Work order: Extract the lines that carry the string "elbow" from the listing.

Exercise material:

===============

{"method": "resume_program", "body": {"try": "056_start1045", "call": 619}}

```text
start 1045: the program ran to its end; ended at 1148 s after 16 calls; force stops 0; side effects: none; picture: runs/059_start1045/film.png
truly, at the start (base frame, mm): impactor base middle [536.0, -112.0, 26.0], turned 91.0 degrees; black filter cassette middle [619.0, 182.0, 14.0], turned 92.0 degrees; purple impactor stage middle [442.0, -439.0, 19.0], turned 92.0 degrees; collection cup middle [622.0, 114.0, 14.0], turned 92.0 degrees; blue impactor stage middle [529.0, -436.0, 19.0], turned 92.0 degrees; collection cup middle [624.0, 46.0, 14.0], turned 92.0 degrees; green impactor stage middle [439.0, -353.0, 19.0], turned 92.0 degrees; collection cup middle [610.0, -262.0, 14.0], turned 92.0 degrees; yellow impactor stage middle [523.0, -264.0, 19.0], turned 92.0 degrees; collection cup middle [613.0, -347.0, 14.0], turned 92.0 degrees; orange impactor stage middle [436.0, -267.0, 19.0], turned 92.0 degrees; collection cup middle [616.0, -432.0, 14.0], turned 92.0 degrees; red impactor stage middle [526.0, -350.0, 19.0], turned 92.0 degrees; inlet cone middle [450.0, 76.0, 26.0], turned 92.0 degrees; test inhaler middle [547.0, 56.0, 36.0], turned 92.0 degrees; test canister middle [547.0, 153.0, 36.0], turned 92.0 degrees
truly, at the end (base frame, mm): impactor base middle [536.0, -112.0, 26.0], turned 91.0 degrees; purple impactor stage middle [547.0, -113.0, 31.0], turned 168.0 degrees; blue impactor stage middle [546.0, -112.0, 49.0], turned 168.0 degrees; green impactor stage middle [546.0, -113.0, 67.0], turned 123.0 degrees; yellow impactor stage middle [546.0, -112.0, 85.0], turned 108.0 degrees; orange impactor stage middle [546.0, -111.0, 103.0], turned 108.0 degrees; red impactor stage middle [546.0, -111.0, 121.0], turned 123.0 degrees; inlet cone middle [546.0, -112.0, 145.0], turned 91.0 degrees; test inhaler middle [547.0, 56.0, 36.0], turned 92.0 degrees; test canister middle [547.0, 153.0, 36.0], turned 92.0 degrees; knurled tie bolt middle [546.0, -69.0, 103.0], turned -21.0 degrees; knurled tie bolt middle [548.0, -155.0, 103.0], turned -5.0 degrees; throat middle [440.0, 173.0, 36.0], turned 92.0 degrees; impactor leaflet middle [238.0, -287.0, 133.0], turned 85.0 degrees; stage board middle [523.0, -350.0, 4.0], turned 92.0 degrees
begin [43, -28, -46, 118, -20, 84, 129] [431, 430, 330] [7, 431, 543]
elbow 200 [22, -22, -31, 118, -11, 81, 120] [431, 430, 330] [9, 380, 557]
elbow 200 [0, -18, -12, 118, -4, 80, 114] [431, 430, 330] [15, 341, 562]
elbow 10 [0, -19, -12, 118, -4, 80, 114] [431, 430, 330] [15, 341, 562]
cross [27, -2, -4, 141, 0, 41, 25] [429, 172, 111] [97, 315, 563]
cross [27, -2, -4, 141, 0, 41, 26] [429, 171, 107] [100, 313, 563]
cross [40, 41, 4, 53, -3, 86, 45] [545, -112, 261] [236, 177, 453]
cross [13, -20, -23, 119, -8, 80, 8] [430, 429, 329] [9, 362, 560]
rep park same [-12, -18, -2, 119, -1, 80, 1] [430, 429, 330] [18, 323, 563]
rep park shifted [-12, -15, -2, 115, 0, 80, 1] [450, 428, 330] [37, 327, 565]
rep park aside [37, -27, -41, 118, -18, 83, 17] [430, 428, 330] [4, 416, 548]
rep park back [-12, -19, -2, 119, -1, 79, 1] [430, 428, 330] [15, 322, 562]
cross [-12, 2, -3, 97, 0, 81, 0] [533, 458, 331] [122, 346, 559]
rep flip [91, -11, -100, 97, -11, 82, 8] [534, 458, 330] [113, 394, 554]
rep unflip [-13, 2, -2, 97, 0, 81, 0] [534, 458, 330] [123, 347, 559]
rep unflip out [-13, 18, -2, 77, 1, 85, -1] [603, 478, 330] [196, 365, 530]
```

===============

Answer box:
elbow 200 [22, -22, -31, 118, -11, 81, 120] [431, 430, 330] [9, 380, 557]
elbow 200 [0, -18, -12, 118, -4, 80, 114] [431, 430, 330] [15, 341, 562]
elbow 10 [0, -19, -12, 118, -4, 80, 114] [431, 430, 330] [15, 341, 562]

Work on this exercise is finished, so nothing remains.